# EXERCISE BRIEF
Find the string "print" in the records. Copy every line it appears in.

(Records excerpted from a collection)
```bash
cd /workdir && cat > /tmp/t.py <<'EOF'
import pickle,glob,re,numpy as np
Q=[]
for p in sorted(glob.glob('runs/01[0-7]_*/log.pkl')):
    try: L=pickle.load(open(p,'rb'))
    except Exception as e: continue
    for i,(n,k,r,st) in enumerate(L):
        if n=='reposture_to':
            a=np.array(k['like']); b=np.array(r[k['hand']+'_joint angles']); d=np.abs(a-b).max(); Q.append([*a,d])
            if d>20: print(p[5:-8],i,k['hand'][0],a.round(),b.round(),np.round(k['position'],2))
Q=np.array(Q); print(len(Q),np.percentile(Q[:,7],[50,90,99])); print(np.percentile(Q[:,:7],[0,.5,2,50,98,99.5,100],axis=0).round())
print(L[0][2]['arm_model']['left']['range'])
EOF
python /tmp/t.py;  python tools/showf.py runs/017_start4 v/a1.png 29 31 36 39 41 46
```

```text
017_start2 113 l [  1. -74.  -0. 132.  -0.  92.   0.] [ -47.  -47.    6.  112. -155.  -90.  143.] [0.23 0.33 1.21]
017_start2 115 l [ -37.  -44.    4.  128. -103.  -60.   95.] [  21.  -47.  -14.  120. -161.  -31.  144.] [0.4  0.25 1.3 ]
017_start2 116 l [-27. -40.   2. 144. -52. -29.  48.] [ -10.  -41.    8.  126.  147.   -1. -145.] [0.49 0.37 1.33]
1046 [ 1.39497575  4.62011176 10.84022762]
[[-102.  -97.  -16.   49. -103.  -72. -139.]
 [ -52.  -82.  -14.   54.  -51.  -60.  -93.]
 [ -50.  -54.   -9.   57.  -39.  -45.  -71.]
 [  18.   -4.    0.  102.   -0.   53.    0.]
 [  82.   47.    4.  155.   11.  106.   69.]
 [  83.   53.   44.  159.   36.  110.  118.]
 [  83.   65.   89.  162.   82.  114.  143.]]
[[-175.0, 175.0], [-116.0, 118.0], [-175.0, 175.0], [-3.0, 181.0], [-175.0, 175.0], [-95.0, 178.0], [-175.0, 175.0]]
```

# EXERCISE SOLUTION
            if d>20: print(p[5:-8],i,k['hand'][0],a.round(),b.round(),np.round(k['position'],2))
Q=np.array(Q); print(len(Q),np.percentile(Q[:,7],[50,90,99])); print(np.percentile(Q[:,:7],[0,.5,2,50,98,99.5,100],axis=0).round())
print(L[0][2]['arm_model']['left']['range'])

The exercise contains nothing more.